Members of Congregation B’nai Abraham in Hagerstown are backing the idea of a park across from the synagogue to honor Thomas Kennedy, a Washington County state lawmaker who pushed for the right of Jews to hold public office in the 19th century.
The park would be developed on the city-owned “Massey” property on East Baltimore Street, where two blighted buildings were demolished about two years ago.
Officials have considered possible uses for the land, including parking for a possible repurposed showroom building nearby, relocation of an access to parking for the Washington County Free Library, or a park, according to City Engineer Rodney A. Tissue.
Supporters of the project said honoring Kennedy through a statue at the park would represent a “courageous pursuit of liberty.”
Jews could not hold public office in Maryland, which caught the attention of Kennedy, a local member of the state legislature.
Kennedy drafted a law to allow Jews to hold public office, an effort that met with failure for years before it was passed in 1826.

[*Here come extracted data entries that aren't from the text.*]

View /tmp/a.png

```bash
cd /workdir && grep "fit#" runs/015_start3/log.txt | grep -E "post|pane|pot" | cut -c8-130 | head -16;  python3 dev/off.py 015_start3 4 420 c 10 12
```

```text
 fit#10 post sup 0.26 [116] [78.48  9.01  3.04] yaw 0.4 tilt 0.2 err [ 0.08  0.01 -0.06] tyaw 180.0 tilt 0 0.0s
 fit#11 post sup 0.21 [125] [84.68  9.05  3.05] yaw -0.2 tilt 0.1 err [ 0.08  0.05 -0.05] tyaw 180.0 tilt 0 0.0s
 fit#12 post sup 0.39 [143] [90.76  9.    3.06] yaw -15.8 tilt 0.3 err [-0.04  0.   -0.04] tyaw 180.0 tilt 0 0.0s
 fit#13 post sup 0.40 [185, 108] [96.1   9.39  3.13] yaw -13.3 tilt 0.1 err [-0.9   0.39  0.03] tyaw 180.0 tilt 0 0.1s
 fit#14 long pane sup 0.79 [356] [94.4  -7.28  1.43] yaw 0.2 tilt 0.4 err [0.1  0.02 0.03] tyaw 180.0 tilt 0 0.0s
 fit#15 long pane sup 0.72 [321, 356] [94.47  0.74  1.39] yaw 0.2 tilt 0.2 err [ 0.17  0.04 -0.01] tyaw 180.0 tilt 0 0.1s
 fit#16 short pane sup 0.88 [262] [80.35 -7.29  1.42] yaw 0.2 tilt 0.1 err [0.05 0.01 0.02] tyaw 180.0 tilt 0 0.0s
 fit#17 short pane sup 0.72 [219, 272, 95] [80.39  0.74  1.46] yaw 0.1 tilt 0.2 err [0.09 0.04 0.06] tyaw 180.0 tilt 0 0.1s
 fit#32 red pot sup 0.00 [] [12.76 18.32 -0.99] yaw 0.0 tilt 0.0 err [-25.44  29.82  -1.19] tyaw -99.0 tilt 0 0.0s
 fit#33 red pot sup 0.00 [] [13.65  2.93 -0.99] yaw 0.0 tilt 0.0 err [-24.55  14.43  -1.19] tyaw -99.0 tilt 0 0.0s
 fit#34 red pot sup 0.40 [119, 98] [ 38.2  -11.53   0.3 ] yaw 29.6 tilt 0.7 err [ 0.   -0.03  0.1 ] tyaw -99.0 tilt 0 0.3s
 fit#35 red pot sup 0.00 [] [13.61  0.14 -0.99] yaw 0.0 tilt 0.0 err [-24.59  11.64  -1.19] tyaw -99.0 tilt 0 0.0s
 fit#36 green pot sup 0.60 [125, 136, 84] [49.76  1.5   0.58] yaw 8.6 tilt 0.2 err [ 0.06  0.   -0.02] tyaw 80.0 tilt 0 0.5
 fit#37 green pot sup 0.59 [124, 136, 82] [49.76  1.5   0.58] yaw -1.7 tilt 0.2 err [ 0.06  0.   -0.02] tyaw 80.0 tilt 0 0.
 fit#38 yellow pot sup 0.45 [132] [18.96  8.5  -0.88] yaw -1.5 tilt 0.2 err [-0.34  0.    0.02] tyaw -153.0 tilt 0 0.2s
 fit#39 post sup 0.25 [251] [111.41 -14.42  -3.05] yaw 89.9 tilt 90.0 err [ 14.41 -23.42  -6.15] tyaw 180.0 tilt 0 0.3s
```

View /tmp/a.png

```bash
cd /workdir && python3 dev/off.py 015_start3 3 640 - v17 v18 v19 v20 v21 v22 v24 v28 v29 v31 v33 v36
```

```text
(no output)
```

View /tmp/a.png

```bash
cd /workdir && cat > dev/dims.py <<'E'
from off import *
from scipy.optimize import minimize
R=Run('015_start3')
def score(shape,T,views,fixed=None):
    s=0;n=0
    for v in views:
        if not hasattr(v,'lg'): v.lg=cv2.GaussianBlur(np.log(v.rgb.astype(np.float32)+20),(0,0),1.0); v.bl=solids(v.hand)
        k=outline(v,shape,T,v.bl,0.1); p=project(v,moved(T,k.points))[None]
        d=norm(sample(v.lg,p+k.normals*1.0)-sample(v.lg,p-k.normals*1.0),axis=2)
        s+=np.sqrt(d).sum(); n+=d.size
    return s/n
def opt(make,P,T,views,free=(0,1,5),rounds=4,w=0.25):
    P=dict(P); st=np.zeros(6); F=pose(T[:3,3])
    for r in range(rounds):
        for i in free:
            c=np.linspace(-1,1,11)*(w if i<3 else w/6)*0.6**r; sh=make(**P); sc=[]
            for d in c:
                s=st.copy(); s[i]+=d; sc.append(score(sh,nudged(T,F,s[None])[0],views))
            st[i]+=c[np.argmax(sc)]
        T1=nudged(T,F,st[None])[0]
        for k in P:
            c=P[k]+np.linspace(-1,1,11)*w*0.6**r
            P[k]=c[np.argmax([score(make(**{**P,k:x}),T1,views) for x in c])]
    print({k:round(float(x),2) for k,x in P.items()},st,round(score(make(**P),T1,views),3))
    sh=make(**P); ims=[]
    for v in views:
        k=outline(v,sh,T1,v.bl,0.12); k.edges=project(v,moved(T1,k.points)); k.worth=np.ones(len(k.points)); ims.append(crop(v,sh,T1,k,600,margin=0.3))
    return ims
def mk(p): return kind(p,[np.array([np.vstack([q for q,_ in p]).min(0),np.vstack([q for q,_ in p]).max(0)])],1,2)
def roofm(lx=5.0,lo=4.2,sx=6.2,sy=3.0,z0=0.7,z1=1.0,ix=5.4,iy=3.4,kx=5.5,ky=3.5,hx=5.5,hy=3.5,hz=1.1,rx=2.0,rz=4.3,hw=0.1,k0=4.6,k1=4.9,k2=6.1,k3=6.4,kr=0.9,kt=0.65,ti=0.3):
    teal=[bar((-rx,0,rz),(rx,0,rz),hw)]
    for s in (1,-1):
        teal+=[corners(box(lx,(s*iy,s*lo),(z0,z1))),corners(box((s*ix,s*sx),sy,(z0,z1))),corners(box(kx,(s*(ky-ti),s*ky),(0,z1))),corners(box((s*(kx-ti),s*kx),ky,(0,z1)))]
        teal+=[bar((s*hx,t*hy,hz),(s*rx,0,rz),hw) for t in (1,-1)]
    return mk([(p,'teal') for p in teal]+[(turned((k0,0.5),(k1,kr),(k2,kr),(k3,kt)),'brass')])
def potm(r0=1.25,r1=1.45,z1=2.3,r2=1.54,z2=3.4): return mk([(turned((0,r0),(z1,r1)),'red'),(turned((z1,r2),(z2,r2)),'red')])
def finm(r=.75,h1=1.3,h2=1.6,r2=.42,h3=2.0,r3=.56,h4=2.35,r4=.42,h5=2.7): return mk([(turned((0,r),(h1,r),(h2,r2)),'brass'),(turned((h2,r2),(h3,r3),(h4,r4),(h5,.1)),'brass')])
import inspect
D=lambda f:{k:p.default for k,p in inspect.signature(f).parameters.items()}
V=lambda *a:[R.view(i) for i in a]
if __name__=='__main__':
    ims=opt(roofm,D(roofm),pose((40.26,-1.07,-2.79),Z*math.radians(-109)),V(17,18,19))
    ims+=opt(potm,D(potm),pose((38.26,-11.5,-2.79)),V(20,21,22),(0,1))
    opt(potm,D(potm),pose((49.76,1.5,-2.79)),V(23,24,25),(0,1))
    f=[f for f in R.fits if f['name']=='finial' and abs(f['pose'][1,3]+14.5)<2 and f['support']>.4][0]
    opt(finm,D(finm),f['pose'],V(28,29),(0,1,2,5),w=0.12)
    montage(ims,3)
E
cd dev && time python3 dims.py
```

Rabbi Ari Plost from Congregation B’nai Abraham; Monda Sagalkin, president of the congregation; Tom Riford, who has long been impressed with Kennedy’s life; and sculptor Toby Mendez, who would create the statue, presented the park plan to Mayor Robert E. Bruchey II and the Hagerstown City Council during a work session Tuesday afternoon.
The council was supportive of the city providing $5,000 toward the initial design of the statue and a resolution to establish the park, known as Thomas Kennedy Park.
Park supporters said the resolution is needed to raise money for the project at the state level.
Mendez will design a maquette, or a preliminary model, which will cost $10,000.
Plost and Sagalkin said in a July 12 letter to Tissue that “significant funds” will have to be raised for the statue, and they anticipate other money will come from private donors and institutional sources.
Mendez said after the meeting that it is too early to say exactly how much the project would cost.
Tissue said development of the park would include construction of a plaza. Once that occurs, the site would be maintained as a city park, Tissue said.
Mendez’s works have included the six Hall of Fame Baltimore Orioles at Camden Yards, a Thurgood Marshall memorial in Annapolis and his bas-relief sculpture “Our Journey Transports us through Time” at the library.
An enthusiastic supporter of the proposed park, Mendez has offered an in-kind donation to lower the overall cost of the statue, Tissue said.
“Such a statue and park will serve as a dedication to the greatest single accomplishment to ever benefit Jewish Americans in Maryland,” Sagalkin and Plost said in their letter to Tissue.
Kennedy was more than a lawmaker, also working as a poet and a publisher who started and later became editor of the Hagerstown Mail newspaper, which became today’s Herald-Mail, Riford said.
He said Kennedy had never met a Jewish person in his life, and there were only about 150 in the state when he worked on his bill.
But Kennedy believed it was not fair that Jews could not hold public office, Riford said.
“He didn’t understand why Maryland the free state wasn’t entirely free,” he said.
Plost said Jewish members of the Hagerstown community have a rich legacy of civic, business and artistic efforts.
He acknowledged city Councilman Lewis C. Metzner, who was the past president of the congregation as was his father.
Metzner said he sees the park as only the “tip of the iceberg” of celebrating Kennedy’s legacy, while project officials said they see the park as a “springboard” toward that effort.